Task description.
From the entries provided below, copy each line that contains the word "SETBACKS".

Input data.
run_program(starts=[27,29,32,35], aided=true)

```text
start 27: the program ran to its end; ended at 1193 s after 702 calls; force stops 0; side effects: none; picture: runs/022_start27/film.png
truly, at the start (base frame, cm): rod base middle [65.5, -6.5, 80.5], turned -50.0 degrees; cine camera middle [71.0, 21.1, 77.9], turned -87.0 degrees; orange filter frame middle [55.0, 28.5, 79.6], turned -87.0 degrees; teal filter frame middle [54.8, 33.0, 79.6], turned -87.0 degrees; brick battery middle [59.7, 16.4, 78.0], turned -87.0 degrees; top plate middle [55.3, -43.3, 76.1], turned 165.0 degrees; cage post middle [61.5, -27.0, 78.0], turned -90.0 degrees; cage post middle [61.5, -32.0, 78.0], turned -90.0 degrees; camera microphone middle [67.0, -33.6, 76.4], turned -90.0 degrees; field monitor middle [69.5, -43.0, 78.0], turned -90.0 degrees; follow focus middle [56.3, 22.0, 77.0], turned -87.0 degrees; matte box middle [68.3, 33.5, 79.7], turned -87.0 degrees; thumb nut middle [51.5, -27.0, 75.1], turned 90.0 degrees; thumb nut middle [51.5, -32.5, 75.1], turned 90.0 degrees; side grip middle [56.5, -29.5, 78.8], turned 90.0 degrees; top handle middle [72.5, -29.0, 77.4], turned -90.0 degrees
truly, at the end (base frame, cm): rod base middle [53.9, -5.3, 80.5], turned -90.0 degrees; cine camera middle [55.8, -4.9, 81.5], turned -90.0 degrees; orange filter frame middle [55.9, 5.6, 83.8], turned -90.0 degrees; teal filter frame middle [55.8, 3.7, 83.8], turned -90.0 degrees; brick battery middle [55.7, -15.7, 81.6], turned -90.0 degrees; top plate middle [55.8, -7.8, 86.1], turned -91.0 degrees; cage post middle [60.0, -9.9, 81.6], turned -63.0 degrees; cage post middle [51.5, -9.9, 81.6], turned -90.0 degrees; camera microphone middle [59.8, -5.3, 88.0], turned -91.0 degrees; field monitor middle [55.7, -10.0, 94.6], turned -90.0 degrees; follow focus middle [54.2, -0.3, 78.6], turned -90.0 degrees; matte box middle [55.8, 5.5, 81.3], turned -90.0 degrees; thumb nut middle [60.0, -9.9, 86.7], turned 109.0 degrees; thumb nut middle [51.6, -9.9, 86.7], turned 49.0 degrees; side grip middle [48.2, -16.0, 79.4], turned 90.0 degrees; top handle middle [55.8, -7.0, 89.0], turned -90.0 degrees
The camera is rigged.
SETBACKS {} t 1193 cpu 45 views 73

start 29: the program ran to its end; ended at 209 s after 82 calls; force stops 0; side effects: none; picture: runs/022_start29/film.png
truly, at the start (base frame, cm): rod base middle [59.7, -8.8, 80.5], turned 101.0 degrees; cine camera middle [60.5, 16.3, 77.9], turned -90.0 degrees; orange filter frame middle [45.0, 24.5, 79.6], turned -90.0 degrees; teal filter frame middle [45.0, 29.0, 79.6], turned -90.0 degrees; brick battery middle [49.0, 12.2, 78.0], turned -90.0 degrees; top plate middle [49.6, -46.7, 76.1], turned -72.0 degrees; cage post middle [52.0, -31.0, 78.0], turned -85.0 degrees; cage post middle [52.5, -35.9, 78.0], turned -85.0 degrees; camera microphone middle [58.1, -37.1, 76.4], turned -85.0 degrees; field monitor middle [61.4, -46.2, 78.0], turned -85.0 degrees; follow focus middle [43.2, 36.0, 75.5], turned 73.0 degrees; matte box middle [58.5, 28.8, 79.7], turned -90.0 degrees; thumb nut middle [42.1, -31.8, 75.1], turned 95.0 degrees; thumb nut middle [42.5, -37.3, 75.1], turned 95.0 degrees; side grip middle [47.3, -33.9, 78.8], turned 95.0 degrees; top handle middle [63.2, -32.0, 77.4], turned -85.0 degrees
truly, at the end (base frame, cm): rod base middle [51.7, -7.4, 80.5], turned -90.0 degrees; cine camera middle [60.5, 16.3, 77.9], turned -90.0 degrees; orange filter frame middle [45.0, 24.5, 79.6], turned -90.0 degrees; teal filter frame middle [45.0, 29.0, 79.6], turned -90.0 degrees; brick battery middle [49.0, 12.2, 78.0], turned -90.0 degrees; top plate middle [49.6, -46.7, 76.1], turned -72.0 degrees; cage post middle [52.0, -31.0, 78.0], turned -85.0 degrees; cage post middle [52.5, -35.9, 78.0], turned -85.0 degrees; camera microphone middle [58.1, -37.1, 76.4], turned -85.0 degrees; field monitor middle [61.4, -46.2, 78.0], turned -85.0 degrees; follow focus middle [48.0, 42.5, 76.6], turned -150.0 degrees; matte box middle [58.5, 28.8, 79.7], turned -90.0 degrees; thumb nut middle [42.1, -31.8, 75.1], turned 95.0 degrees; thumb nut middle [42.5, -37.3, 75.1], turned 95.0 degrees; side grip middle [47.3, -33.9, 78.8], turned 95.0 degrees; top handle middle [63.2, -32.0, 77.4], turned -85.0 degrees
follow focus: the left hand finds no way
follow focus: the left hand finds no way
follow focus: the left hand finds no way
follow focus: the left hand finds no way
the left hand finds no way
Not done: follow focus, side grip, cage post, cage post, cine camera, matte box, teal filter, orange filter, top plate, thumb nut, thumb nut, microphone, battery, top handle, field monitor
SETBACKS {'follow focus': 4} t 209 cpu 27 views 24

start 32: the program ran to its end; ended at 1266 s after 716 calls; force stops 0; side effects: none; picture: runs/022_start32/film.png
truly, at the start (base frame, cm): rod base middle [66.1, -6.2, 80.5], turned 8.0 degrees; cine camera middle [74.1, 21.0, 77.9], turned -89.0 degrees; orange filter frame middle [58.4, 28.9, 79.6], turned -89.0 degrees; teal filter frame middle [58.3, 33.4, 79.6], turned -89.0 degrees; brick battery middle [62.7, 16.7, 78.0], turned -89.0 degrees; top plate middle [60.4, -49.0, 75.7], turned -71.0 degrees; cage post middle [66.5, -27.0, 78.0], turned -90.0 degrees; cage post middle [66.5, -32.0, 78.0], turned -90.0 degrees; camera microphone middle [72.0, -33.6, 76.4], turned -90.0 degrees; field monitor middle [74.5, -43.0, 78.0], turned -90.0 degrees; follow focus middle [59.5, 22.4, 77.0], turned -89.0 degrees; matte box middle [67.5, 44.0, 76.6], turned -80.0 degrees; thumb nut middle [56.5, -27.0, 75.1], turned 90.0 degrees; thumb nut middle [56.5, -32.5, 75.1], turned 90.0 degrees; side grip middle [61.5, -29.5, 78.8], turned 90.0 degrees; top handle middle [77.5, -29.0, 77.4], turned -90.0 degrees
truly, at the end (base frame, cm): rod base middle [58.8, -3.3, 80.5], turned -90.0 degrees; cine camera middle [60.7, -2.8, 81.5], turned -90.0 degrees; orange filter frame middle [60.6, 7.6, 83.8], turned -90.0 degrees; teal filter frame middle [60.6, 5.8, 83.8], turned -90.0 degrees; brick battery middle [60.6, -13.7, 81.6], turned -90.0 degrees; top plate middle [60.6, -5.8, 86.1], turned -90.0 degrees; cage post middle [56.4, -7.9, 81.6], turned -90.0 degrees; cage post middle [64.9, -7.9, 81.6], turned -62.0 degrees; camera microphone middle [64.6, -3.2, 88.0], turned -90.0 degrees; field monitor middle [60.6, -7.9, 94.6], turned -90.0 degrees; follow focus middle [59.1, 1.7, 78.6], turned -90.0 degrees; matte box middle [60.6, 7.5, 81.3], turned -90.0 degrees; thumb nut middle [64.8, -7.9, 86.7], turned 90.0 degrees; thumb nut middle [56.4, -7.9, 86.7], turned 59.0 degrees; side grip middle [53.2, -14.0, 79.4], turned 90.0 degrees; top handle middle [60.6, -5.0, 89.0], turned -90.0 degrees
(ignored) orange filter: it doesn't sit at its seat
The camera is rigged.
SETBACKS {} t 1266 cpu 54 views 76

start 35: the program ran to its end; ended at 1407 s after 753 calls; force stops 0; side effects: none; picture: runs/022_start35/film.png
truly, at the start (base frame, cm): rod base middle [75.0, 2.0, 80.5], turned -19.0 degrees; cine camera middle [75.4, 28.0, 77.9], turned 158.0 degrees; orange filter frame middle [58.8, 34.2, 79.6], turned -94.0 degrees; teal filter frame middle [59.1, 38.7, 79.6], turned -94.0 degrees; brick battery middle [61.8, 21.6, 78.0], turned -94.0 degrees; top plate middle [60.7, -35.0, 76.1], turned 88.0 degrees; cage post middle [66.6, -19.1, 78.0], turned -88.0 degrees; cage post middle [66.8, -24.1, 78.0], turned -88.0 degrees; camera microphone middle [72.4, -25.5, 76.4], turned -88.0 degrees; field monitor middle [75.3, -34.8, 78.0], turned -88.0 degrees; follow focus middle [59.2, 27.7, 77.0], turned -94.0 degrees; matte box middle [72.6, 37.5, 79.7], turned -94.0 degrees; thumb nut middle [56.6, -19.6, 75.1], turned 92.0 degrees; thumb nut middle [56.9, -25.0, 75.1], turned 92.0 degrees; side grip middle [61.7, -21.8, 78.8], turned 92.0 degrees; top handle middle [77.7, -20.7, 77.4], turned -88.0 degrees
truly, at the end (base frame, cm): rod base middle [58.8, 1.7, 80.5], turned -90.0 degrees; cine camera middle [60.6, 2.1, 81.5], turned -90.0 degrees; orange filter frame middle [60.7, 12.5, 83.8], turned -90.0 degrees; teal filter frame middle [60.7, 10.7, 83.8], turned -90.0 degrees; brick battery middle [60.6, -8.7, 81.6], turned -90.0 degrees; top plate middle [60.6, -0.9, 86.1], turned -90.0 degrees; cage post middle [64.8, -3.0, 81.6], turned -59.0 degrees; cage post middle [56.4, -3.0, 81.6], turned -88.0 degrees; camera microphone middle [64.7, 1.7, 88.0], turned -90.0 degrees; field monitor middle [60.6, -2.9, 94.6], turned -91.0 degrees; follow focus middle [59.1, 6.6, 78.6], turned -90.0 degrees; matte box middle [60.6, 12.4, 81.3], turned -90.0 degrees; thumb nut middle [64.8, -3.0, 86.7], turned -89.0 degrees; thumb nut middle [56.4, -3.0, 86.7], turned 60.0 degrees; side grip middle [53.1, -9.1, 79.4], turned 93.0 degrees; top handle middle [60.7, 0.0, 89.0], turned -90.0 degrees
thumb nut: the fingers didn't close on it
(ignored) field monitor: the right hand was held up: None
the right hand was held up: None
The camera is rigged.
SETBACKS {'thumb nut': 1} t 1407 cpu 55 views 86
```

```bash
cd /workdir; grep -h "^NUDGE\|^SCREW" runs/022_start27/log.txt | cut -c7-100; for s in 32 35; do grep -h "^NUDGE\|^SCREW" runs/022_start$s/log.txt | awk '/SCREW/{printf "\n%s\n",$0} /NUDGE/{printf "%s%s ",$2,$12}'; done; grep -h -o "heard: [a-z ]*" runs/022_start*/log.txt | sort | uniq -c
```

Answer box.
SETBACKS {} t 1193 cpu 45 views 73
SETBACKS {'follow focus': 4} t 209 cpu 27 views 24
SETBACKS {} t 1266 cpu 54 views 76
SETBACKS {'thumb nut': 1} t 1407 cpu 55 views 86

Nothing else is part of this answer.